Atazanavir treatment and lamin A/C R482W mutation alter cell rheological behavior UNT: untreated control cells (control); DMSO: control cells incubated with DMSO (AZN control); AZN: control cells treated with atazanavir; T2D: cells from a patient with type 2 diabetes; M,K: cells from patients with FPLD2 carrying the LMNA R482W mutation. (A) Entry time in 6x6-μm² constrictions T_e (median ±95% CI, Confidence Interval). (B and C) Fits of tongue length l as a function of time t (t = 0 defined at cell contact with constriction), for (B) UNT, M and K cells, and (C) DMSO and AZN cells. Solid curves with symbols indicate the median fits; dashed upper and lower curves delineate the 95% CIs; the curves are plotted using median and CI values from Table 1 in Equation 1. (D–F) Fit-extracted rheological parameters: long-time viscosity η₂ (D), short-time elastic modulus E (E), and viscosity η₁ (F).
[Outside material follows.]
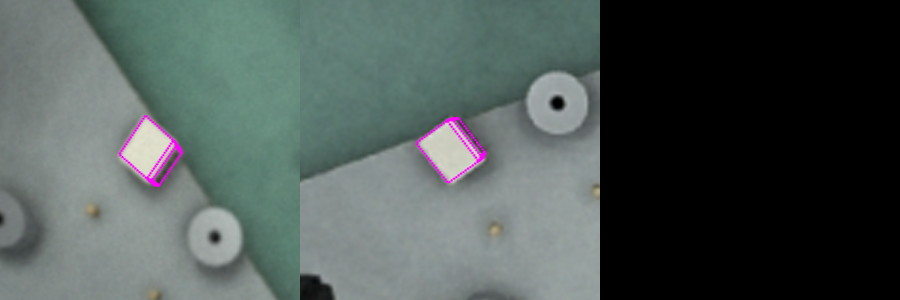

Medians ±95% CI are displayed. Significant differences: AZN vs. DMSO cells (¤), FPLD2 and T2D vs. UNT cells (∗). Number of experiments: N ≥ 3; n: number of analyzed cells (A); n': number of fitted curves (D–F).

Figure 4

Nucleus response differs from whole-cell response (A) Time-lapse of a 20-μm nucleus entering (I–III) and transiting (IV) through a 3x3-μm² constriction. Nucleus is labeled with Hoechst. Scale bar: 10 μm. (B) Entry time of isolated nuclei in constrictions T_e (median ±95% CI). Nuclei from UNT: untreated control cells (control); DMSO: control cells incubated with DMSO; AZN: control cells treated with atazanavir; M,K: cells from patients with FPLD2. Significant differences: AZN vs. DMSO nuclei (¤), FPLD2 and T2D vs. UNT nuclei (∗). Number of experiments: N ≥ 4; n: number of analyzed isolated nuclei.

Figure 5

Actin and microtubule network destabilization accelerates cell entry into constrictions and decreases long-time viscosity in senescent cells (A) Timeline protocol for cytoskeletal drug treatments: 72 h after seeding, cells, treated or not with atazanavir, are treated with nocodazole (45 min), latrunculin A (10 min), or both (35 min with nocodazole, then 10 min with both drugs). (B) Sketched effect of drug treatments on cells, with nocodazole and/or latrunculin A leading to microtubule and/or actin destabilization. Control condition is incubation with drug solvent, DMSO. (C–N) (C–E) Entry time in constrictions T_e and (F–N) fit-extracted rheological parameters of untreated control cells (UNT, dark blue), atazanavir-treated cells (AZN, green), and FPLD2 cells (FPLD2 K, red) upon drug treatments. Medians ±95% CIs are displayed. Significant differences: drug treatments vs. DMSO control (∗), and between drug treatments (^#). Number of experiments: N ≥ 3; number of analyzed cells: n ≥ 100 (C–E); number of fitted curves: n' ≥ 60 (F–N).